After a century of genocides – including the genocides orchestrated against Jews, Armenians, and Tutsi – justified by various extreme nationalist ideologies, Numbers 13-14 should be read as an example of how human life can become worthless when viewed against some mythical Big Idea – whether that mythical Big Idea is “Yahweh is Almighty God” or “Germans are the Uebermenschen” or “the Tutsi are Hamite invaders from the north”. Allegiance to such ideas not only requires genocide, but perversely justifies it as a good, a kindness or “grace”.

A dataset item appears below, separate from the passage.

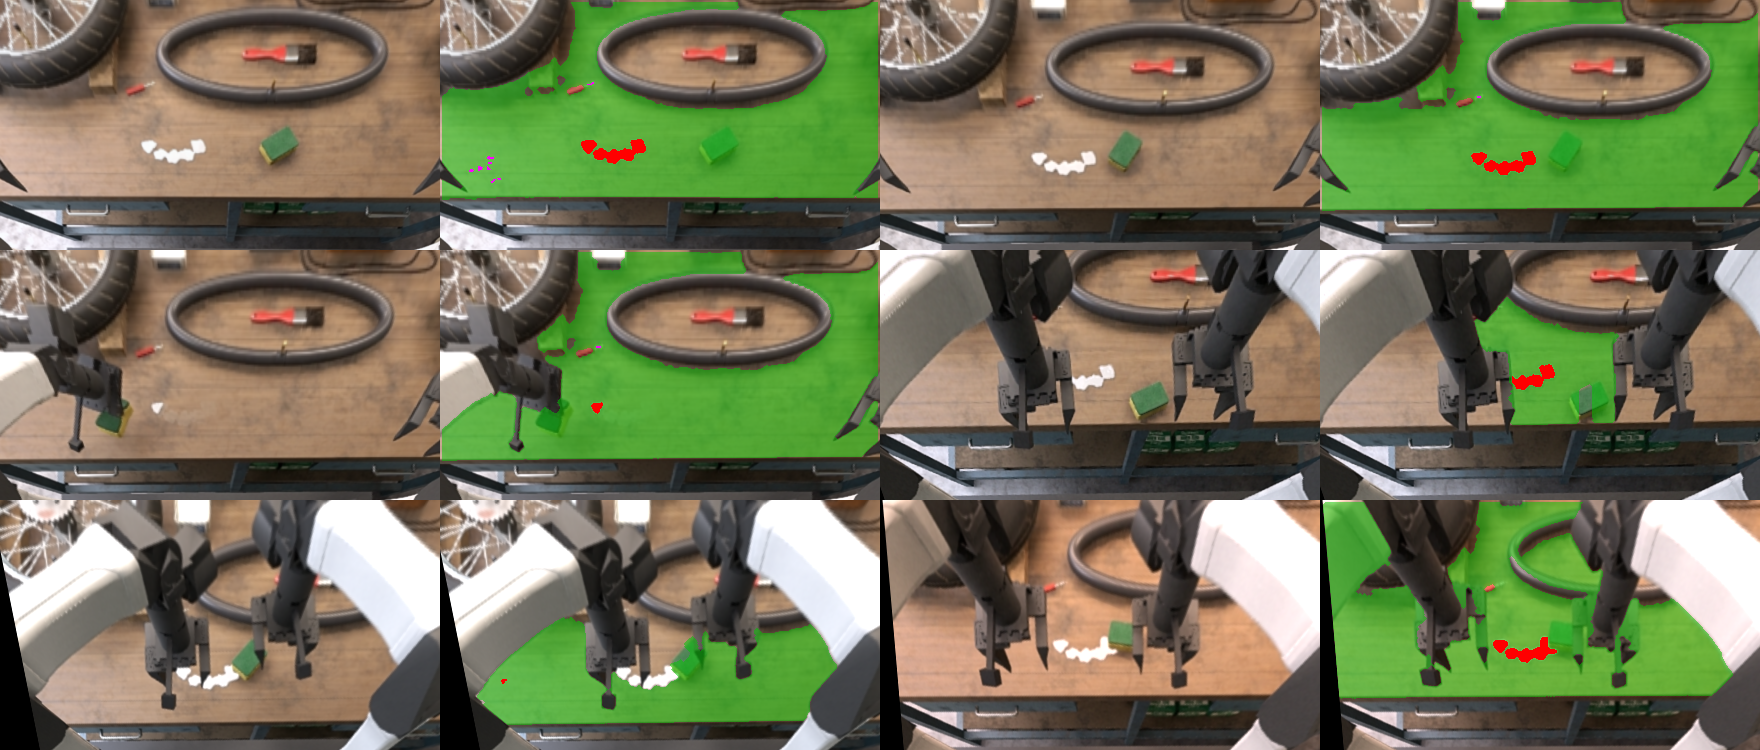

However, those who cling to some Big Idea will of course still consider that genocide is justifiable.  Jim West thinks that the death of every Israelite, in the story of Num. 13-14, is justifiable. And his position is as logical as it is absurdly unsound. For if the idea of a genocidal god is worth more to you than the lives of two or three million people, you too should support genocide. The obvious alternative, of course, is that ideas about Yahweh shouldn’t be taken seriously enough to justify the killing of any people, let alone an entire nation.